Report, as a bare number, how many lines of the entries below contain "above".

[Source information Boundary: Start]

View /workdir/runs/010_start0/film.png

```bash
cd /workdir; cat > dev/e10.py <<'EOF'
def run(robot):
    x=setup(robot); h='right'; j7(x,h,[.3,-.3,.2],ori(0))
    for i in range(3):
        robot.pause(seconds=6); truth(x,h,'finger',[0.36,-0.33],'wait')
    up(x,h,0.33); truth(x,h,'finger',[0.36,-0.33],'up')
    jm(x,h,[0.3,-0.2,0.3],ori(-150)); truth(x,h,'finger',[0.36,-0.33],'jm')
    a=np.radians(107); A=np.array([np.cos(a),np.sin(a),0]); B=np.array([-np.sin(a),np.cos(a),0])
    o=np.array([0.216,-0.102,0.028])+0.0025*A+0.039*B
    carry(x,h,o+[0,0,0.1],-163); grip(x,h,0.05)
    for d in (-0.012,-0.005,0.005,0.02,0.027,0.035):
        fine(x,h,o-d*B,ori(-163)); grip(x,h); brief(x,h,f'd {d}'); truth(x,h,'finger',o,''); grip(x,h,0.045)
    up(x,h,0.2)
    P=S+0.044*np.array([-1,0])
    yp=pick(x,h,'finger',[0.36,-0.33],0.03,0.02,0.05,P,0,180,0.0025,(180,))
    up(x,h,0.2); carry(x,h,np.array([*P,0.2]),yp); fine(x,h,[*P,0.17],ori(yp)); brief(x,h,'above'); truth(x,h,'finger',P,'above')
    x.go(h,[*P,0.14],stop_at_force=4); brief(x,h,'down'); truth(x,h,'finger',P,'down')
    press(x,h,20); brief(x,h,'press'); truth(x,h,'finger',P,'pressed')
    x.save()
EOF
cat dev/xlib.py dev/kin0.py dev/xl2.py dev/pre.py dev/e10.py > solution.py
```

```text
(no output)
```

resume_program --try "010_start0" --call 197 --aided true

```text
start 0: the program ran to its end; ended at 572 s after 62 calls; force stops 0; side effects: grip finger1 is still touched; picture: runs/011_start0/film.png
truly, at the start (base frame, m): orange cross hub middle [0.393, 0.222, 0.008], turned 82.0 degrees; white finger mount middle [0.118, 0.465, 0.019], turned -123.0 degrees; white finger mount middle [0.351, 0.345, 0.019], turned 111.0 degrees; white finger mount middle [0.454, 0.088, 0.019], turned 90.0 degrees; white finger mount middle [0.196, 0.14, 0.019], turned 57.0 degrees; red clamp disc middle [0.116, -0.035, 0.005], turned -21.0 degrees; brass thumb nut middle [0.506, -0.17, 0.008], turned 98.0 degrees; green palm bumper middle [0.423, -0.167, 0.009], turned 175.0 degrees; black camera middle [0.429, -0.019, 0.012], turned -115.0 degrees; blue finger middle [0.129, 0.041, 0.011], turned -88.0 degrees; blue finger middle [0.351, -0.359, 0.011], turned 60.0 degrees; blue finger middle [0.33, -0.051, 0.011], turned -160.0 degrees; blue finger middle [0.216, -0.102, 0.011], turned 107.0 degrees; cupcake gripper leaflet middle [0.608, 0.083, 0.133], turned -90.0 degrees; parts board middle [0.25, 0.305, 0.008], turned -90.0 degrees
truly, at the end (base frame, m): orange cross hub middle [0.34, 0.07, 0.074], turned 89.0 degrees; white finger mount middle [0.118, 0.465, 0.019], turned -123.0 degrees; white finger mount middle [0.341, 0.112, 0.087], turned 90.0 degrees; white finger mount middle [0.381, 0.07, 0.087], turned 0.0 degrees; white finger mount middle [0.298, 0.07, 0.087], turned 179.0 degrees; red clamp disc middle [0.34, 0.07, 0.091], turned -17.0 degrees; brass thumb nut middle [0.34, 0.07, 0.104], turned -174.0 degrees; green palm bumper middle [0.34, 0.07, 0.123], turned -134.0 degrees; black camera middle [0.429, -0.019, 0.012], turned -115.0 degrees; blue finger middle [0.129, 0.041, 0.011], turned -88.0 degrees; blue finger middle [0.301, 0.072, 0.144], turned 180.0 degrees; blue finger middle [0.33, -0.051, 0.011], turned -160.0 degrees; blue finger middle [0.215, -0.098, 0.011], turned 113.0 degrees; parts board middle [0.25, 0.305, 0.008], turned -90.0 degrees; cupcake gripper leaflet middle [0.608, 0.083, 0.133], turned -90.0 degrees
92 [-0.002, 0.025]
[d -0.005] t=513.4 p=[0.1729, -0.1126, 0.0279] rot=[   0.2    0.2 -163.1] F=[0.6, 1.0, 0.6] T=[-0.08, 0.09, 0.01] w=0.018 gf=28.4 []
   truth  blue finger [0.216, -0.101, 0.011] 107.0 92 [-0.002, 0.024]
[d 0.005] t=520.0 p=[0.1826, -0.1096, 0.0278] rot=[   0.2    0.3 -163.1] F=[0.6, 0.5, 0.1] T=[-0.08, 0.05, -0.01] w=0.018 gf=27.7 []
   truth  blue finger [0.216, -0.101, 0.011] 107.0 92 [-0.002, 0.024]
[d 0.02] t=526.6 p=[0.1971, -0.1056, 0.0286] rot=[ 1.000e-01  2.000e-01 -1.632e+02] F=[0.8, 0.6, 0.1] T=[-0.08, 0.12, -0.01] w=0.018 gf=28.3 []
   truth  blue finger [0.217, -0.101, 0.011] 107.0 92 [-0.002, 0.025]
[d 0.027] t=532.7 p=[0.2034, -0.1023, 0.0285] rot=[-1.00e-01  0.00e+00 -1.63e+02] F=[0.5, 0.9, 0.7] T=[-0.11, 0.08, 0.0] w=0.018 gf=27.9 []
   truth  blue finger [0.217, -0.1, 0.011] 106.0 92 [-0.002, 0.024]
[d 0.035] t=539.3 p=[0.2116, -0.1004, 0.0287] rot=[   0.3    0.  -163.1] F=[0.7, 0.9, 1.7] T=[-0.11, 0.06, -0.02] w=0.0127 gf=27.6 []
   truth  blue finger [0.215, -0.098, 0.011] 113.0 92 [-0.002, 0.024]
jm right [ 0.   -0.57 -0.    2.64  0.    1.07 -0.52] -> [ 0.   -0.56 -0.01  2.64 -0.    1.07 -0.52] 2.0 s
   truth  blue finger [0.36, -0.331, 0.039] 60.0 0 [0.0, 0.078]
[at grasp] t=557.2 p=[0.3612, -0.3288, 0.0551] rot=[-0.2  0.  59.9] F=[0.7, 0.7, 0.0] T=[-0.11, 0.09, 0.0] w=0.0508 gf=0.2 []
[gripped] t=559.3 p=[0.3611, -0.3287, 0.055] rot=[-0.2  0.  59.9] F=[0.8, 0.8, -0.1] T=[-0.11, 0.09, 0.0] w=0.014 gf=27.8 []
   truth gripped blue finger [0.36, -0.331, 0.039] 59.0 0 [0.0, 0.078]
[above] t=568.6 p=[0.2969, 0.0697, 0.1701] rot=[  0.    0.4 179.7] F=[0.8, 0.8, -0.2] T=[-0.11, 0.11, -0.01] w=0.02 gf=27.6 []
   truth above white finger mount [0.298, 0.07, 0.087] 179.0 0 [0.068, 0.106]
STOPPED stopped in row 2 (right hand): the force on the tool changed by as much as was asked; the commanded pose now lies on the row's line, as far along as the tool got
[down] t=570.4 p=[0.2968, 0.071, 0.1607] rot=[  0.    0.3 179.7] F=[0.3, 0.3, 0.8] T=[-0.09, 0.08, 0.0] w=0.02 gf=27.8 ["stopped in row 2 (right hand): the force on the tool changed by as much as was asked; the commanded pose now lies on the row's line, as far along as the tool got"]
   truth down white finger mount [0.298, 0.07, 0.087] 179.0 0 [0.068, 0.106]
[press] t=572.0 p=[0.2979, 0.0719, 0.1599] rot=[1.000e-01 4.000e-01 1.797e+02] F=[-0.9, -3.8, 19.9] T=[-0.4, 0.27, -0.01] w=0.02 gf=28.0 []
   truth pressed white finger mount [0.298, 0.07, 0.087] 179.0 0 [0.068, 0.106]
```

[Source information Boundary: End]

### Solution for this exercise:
3